Wishing the morning was here already, Jane headed up to his attic (the possessive pronoun slipped off his tongue so easily) and wrote in his diary until the sun rose.

The minute Wednesday rolled around, he dumped his diary on the arm of his chair and ran downstairs to question Zachary Coolidge, the kid they'd picked up for speeding and stealing the day before. Anything to keep his mind off this whole mom crisis.

He interrogated Coolidge for a while, trying various techniques of persuasion, threats, confusion, hypnotism, friendliness, and trying to impress him, but by the end of the questioning, Jane had nothing. Zero. Zilch. Nada.

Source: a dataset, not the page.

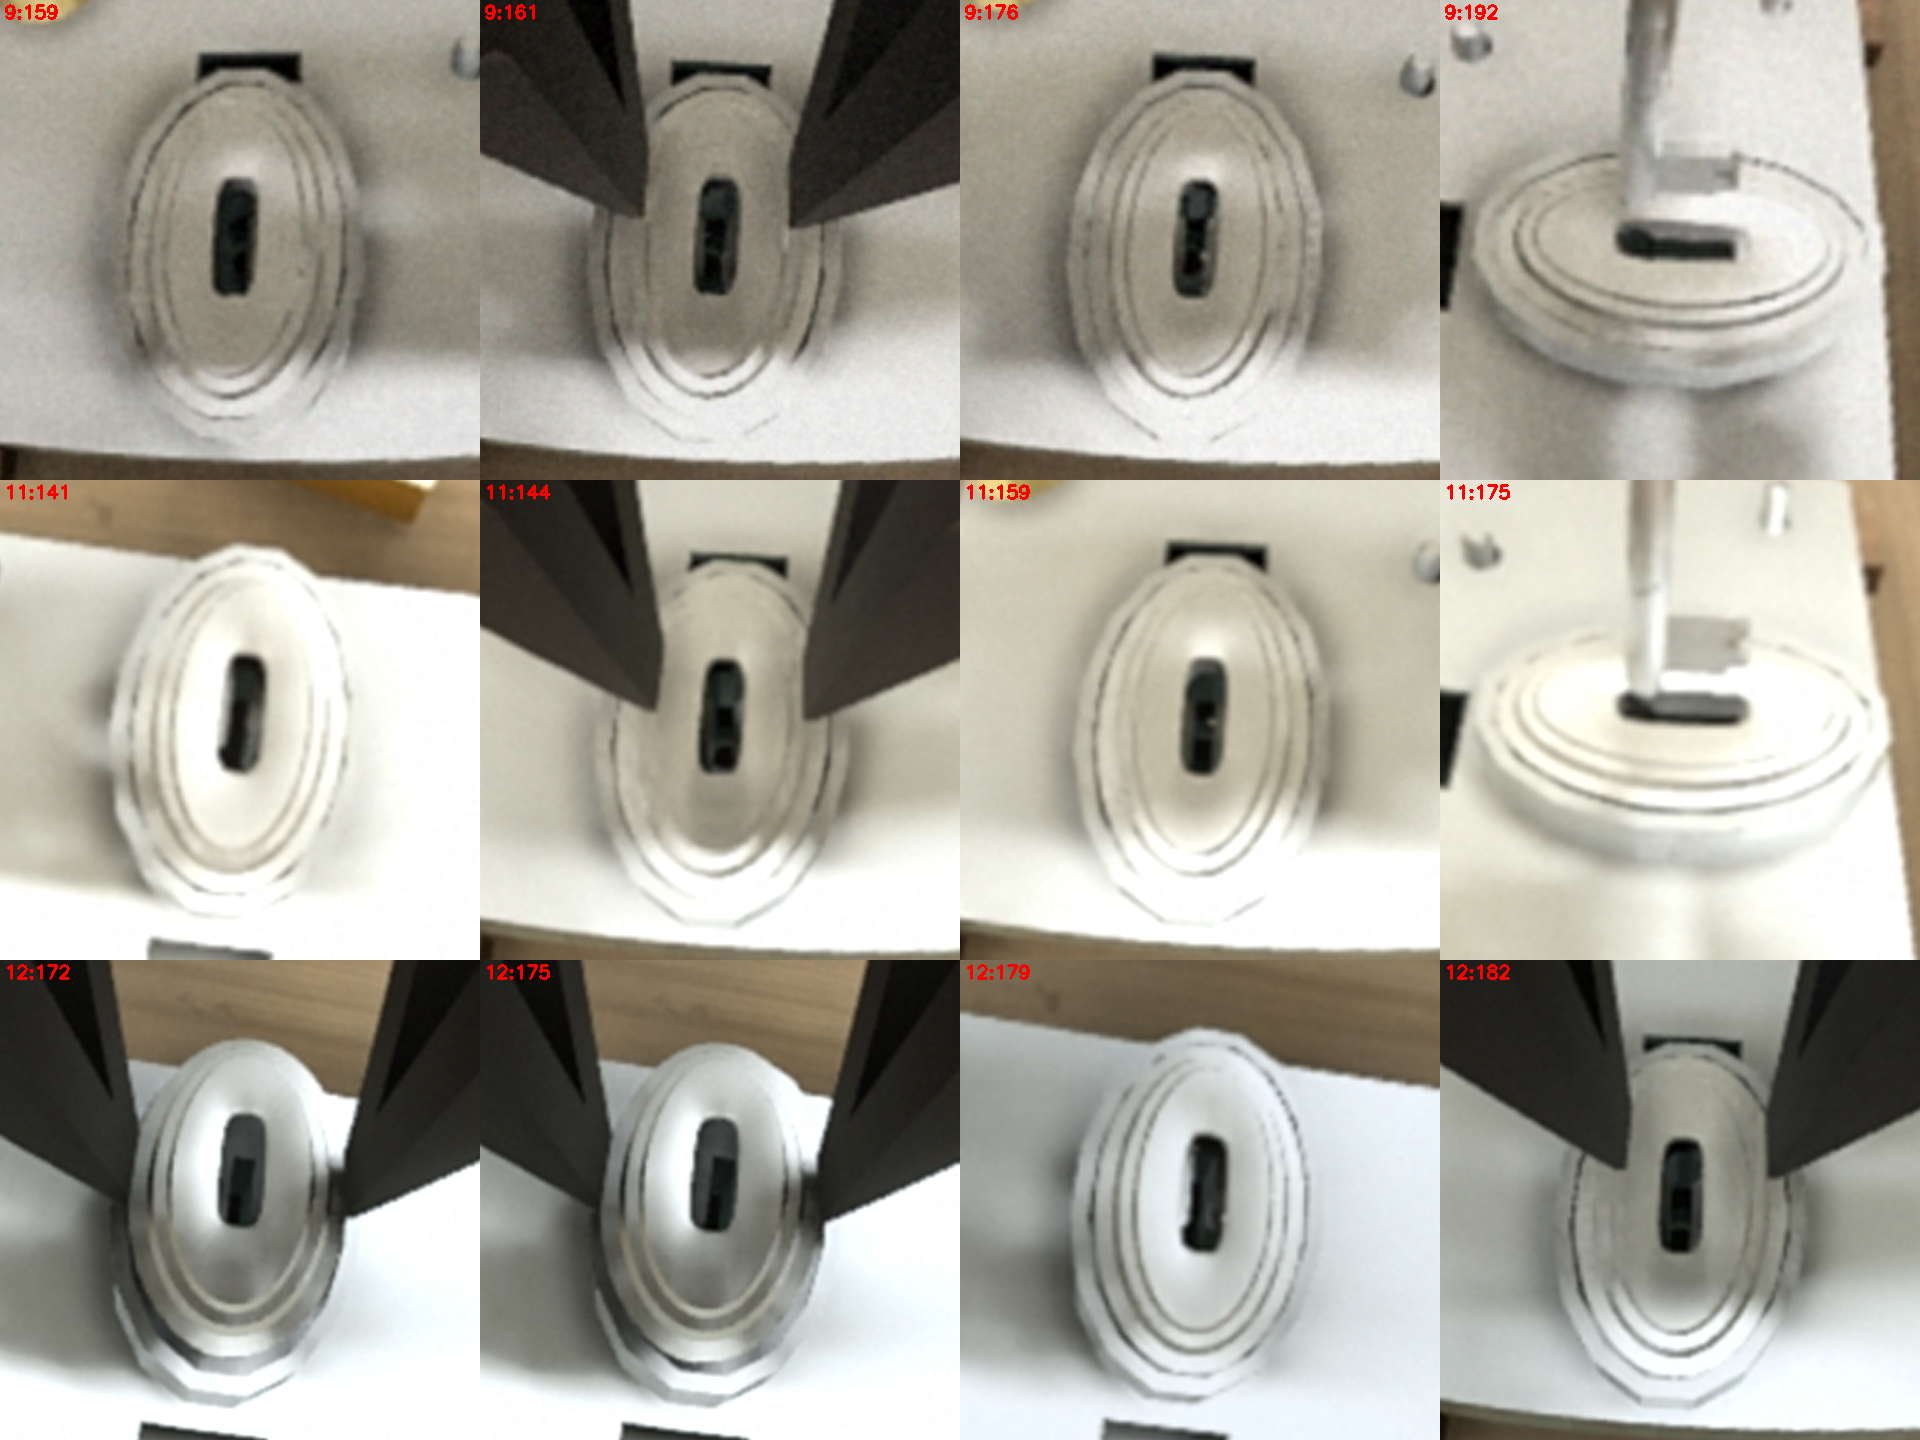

Slightly less calm then usual, Jane stormed out of the interrogation room and almost ran into Lisbon, who thrust his jacket at him with a half-angry, half-embarrassed glare. He grinned widely at her and expressed his thanks, earning him a double-glare.

Jane took the lift down to the ground floor, wondering whether he'd left his chop shop case file in his car, only to bump into Scarlett again.

She was in the entrance area, complaining loudly to the security guards because they wouldn't let her past that point. She spotted Jane and waved, and he tried his hardest not to flinch.

Moms were put on this earth to embarrass their kids, he reminded himself, and was unsure whether this thought made him happy, sad, angry, or even more confused than he'd been up until this point.

All the same, he took the guards aside and told them to let Scarlett in, even when he wasn't there. They looked doubtful but he managed to persuade them, putting on his charmer face.

Trying to act like less of a jerk than yesterday, Jane even let his mom take his arm as he led her upstairs for a cup of tea in the break room.

They chatted for even longer than the day before, partly due to the lack of stress from their first meeting. Lisbon came in for coffee at one point but quickly backed away when she saw that Jane and Scarlett were actually getting along.

In the end, Scarlett checked her watched and sighed. "I'm sorry, Patrick. I'm having a wonderful time – I really am – but I've got an important meeting in half an hour. I'm afraid I have to leave." She smiled sadly and touched his arm, just above his wrist. He glanced down at the hand, uncomfortable with her touch but also oddly content.

Taking this as a good sign, Scarlett pecked him on the cheek before leaving. Jane felt shocked, his hand over the spot she'd kissed. A new feeling spread throughout his insides. Love? No, he'd felt love before. Happiness? Again, he'd been happy before, even if he hadn't recently. Comfort? Maybe. The comfort that could only come from a motherly presence, a feeling he probably hadn't experienced since he was three years old, a feeling he probably wouldn't remember if he had experienced it before.

Interrupting his thoughts, Grace came into the break room and began pouring herself a cup of coffee.

"Who was that?" she asked curiously. "We've got a bet going on in the office. My money's on a really old girlfriend."

"She's not old," he snapped defensively, and hid his shock at his own retort. "And she's not my girlfriend. She's my mom."

Grace looked mildly surprised, but had no time to say anything more because Jane had already left, also feeling mildly surprised.